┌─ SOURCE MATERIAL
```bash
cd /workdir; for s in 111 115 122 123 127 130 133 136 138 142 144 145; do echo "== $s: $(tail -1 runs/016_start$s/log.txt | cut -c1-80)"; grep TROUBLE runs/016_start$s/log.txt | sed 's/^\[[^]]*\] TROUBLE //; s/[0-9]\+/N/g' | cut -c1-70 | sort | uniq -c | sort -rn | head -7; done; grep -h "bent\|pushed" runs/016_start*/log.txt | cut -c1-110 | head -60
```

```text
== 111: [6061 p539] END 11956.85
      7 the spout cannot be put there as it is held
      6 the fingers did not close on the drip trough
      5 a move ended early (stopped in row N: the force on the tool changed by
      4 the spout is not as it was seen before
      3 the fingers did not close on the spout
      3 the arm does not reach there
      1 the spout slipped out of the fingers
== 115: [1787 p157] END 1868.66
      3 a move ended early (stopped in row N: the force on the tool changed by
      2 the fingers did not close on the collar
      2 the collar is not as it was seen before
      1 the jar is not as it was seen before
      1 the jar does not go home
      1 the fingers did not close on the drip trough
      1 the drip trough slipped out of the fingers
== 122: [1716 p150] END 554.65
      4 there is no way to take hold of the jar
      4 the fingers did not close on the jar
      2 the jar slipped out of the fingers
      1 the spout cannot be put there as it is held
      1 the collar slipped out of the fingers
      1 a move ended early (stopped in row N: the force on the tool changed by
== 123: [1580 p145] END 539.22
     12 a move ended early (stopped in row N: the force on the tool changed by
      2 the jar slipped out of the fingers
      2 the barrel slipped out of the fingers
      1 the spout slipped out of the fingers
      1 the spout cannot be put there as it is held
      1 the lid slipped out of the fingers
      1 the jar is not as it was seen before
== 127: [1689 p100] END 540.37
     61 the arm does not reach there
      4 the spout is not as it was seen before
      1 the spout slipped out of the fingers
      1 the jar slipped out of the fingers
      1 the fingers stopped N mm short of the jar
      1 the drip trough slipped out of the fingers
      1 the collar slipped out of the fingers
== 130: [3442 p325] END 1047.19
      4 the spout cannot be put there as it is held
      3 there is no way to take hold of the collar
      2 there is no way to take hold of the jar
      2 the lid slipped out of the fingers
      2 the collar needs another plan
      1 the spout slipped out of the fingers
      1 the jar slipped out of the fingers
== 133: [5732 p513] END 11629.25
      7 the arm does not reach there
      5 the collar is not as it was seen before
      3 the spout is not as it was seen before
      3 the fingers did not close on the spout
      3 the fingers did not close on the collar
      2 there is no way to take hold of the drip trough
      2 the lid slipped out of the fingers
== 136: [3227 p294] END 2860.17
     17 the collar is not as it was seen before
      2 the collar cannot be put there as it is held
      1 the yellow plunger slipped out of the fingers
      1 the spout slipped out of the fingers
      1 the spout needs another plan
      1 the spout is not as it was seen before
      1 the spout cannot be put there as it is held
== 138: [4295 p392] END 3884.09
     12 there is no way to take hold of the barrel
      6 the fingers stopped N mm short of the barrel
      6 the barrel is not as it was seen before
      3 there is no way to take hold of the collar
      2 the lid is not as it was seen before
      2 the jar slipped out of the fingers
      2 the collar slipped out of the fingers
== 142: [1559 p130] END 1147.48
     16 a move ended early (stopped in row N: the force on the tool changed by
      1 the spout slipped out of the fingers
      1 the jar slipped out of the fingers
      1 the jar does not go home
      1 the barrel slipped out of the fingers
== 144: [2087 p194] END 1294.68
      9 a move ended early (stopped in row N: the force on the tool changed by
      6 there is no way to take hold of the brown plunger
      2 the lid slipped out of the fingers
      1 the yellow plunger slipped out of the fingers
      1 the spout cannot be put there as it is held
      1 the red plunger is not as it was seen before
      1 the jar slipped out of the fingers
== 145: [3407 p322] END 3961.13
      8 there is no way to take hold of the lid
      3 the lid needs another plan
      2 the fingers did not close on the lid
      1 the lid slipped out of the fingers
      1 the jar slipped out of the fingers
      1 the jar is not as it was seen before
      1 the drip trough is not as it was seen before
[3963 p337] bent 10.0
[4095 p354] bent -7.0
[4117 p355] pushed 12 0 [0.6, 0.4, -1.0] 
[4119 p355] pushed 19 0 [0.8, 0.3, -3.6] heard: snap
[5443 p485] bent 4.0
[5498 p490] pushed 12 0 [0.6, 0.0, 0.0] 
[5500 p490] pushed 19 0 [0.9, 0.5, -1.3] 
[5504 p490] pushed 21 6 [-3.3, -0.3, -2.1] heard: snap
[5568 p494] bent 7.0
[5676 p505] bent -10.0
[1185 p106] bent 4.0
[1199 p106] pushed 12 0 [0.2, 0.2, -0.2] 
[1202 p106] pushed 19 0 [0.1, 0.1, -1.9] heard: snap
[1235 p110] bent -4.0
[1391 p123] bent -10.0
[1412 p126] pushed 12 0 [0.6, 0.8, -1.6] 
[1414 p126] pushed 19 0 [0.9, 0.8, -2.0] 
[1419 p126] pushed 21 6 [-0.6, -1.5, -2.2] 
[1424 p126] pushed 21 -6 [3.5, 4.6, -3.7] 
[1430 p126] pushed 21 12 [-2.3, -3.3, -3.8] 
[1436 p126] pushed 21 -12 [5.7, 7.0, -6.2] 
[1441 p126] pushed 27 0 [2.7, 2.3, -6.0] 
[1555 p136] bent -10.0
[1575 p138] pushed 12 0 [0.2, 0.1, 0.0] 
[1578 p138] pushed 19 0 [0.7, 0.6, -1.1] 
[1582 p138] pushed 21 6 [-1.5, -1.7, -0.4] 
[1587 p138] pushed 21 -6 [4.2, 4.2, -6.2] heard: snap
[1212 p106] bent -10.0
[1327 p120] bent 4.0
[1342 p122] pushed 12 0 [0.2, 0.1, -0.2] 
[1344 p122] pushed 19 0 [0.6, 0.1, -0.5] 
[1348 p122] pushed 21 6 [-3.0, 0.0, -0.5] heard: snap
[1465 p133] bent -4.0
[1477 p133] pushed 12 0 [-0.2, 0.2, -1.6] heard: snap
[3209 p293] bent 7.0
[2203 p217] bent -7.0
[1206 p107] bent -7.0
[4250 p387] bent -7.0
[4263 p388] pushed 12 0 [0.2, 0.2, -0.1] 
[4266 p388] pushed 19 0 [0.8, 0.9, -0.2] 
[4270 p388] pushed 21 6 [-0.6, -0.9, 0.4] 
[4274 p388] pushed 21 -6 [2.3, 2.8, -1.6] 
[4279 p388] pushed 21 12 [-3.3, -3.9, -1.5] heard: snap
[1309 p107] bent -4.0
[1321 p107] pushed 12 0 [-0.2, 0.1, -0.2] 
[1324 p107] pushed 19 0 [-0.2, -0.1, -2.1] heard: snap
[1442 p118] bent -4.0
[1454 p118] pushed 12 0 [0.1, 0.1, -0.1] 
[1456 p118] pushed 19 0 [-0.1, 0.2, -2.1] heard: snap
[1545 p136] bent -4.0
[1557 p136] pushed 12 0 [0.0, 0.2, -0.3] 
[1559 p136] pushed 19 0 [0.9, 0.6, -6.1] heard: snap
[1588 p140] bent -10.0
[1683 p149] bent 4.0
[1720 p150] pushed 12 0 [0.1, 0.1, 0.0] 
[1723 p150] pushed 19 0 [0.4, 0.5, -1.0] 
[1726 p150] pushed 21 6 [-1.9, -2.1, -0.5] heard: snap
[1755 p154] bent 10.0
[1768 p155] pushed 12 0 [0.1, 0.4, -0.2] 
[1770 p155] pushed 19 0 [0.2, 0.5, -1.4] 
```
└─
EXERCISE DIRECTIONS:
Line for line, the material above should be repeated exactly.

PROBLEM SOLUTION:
```bash
cd /workdir; for s in 111 115 122 123 127 130 133 136 138 142 144 145; do echo "== $s: $(tail -1 runs/016_start$s/log.txt | cut -c1-80)"; grep TROUBLE runs/016_start$s/log.txt | sed 's/^\[[^]]*\] TROUBLE //; s/[0-9]\+/N/g' | cut -c1-70 | sort | uniq -c | sort -rn | head -7; done; grep -h "bent\|pushed" runs/016_start*/log.txt | cut -c1-110 | head -60
```

```text
== 111: [6061 p539] END 11956.85
      7 the spout cannot be put there as it is held
      6 the fingers did not close on the drip trough
      5 a move ended early (stopped in row N: the force on the tool changed by
      4 the spout is not as it was seen before
      3 the fingers did not close on the spout
      3 the arm does not reach there
      1 the spout slipped out of the fingers
== 115: [1787 p157] END 1868.66
      3 a move ended early (stopped in row N: the force on the tool changed by
      2 the fingers did not close on the collar
      2 the collar is not as it was seen before
      1 the jar is not as it was seen before
      1 the jar does not go home
      1 the fingers did not close on the drip trough
      1 the drip trough slipped out of the fingers
== 122: [1716 p150] END 554.65
      4 there is no way to take hold of the jar
      4 the fingers did not close on the jar
      2 the jar slipped out of the fingers
      1 the spout cannot be put there as it is held
      1 the collar slipped out of the fingers
      1 a move ended early (stopped in row N: the force on the tool changed by
== 123: [1580 p145] END 539.22
     12 a move ended early (stopped in row N: the force on the tool changed by
      2 the jar slipped out of the fingers
      2 the barrel slipped out of the fingers
      1 the spout slipped out of the fingers
      1 the spout cannot be put there as it is held
      1 the lid slipped out of the fingers
      1 the jar is not as it was seen before
== 127: [1689 p100] END 540.37
     61 the arm does not reach there
      4 the spout is not as it was seen before
      1 the spout slipped out of the fingers
      1 the jar slipped out of the fingers
      1 the fingers stopped N mm short of the jar
      1 the drip trough slipped out of the fingers
      1 the collar slipped out of the fingers
== 130: [3442 p325] END 1047.19
      4 the spout cannot be put there as it is held
      3 there is no way to take hold of the collar
      2 there is no way to take hold of the jar
      2 the lid slipped out of the fingers
      2 the collar needs another plan
      1 the spout slipped out of the fingers
      1 the jar slipped out of the fingers
== 133: [5732 p513] END 11629.25
      7 the arm does not reach there
      5 the collar is not as it was seen before
      3 the spout is not as it was seen before
      3 the fingers did not close on the spout
      3 the fingers did not close on the collar
      2 there is no way to take hold of the drip trough
      2 the lid slipped out of the fingers
== 136: [3227 p294] END 2860.17
     17 the collar is not as it was seen before
      2 the collar cannot be put there as it is held
      1 the yellow plunger slipped out of the fingers
      1 the spout slipped out of the fingers
      1 the spout needs another plan
      1 the spout is not as it was seen before
      1 the spout cannot be put there as it is held
== 138: [4295 p392] END 3884.09
     12 there is no way to take hold of the barrel
      6 the fingers stopped N mm short of the barrel
      6 the barrel is not as it was seen before
      3 there is no way to take hold of the collar
      2 the lid is not as it was seen before
      2 the jar slipped out of the fingers
      2 the collar slipped out of the fingers
== 142: [1559 p130] END 1147.48
     16 a move ended early (stopped in row N: the force on the tool changed by
      1 the spout slipped out of the fingers
      1 the jar slipped out of the fingers
      1 the jar does not go home
      1 the barrel slipped out of the fingers
== 144: [2087 p194] END 1294.68
      9 a move ended early (stopped in row N: the force on the tool changed by
      6 there is no way to take hold of the brown plunger
      2 the lid slipped out of the fingers
      1 the yellow plunger slipped out of the fingers
      1 the spout cannot be put there as it is held
      1 the red plunger is not as it was seen before
      1 the jar slipped out of the fingers
== 145: [3407 p322] END 3961.13
      8 there is no way to take hold of the lid
      3 the lid needs another plan
      2 the fingers did not close on the lid
      1 the lid slipped out of the fingers
      1 the jar slipped out of the fingers
      1 the jar is not as it was seen before
      1 the drip trough is not as it was seen before
[3963 p337] bent 10.0
[4095 p354] bent -7.0
[4117 p355] pushed 12 0 [0.6, 0.4, -1.0] 
[4119 p355] pushed 19 0 [0.8, 0.3, -3.6] heard: snap
[5443 p485] bent 4.0
[5498 p490] pushed 12 0 [0.6, 0.0, 0.0] 
[5500 p490] pushed 19 0 [0.9, 0.5, -1.3] 
[5504 p490] pushed 21 6 [-3.3, -0.3, -2.1] heard: snap
[5568 p494] bent 7.0
[5676 p505] bent -10.0
[1185 p106] bent 4.0
[1199 p106] pushed 12 0 [0.2, 0.2, -0.2] 
[1202 p106] pushed 19 0 [0.1, 0.1, -1.9] heard: snap
[1235 p110] bent -4.0
[1391 p123] bent -10.0
[1412 p126] pushed 12 0 [0.6, 0.8, -1.6] 
[1414 p126] pushed 19 0 [0.9, 0.8, -2.0] 
[1419 p126] pushed 21 6 [-0.6, -1.5, -2.2] 
[1424 p126] pushed 21 -6 [3.5, 4.6, -3.7] 
[1430 p126] pushed 21 12 [-2.3, -3.3, -3.8] 
[1436 p126] pushed 21 -12 [5.7, 7.0, -6.2] 
[1441 p126] pushed 27 0 [2.7, 2.3, -6.0] 
[1555 p136] bent -10.0
[1575 p138] pushed 12 0 [0.2, 0.1, 0.0] 
[1578 p138] pushed 19 0 [0.7, 0.6, -1.1] 
[1582 p138] pushed 21 6 [-1.5, -1.7, -0.4] 
[1587 p138] pushed 21 -6 [4.2, 4.2, -6.2] heard: snap
[1212 p106] bent -10.0
[1327 p120] bent 4.0
[1342 p122] pushed 12 0 [0.2, 0.1, -0.2] 
[1344 p122] pushed 19 0 [0.6, 0.1, -0.5] 
[1348 p122] pushed 21 6 [-3.0, 0.0, -0.5] heard: snap
[1465 p133] bent -4.0
[1477 p133] pushed 12 0 [-0.2, 0.2, -1.6] heard: snap
[3209 p293] bent 7.0
[2203 p217] bent -7.0
[1206 p107] bent -7.0
[4250 p387] bent -7.0
[4263 p388] pushed 12 0 [0.2, 0.2, -0.1] 
[4266 p388] pushed 19 0 [0.8, 0.9, -0.2] 
[4270 p388] pushed 21 6 [-0.6, -0.9, 0.4] 
[4274 p388] pushed 21 -6 [2.3, 2.8, -1.6] 
[4279 p388] pushed 21 12 [-3.3, -3.9, -1.5] heard: snap
[1309 p107] bent -4.0
[1321 p107] pushed 12 0 [-0.2, 0.1, -0.2] 
[1324 p107] pushed 19 0 [-0.2, -0.1, -2.1] heard: snap
[1442 p118] bent -4.0
[1454 p118] pushed 12 0 [0.1, 0.1, -0.1] 
[1456 p118] pushed 19 0 [-0.1, 0.2, -2.1] heard: snap
[1545 p136] bent -4.0
[1557 p136] pushed 12 0 [0.0, 0.2, -0.3] 
[1559 p136] pushed 19 0 [0.9, 0.6, -6.1] heard: snap
[1588 p140] bent -10.0
[1683 p149] bent 4.0
[1720 p150] pushed 12 0 [0.1, 0.1, 0.0] 
[1723 p150] pushed 19 0 [0.4, 0.5, -1.0] 
[1726 p150] pushed 21 6 [-1.9, -2.1, -0.5] heard: snap
[1755 p154] bent 10.0
[1768 p155] pushed 12 0 [0.1, 0.4, -0.2] 
[1770 p155] pushed 19 0 [0.2, 0.5, -1.4] 
```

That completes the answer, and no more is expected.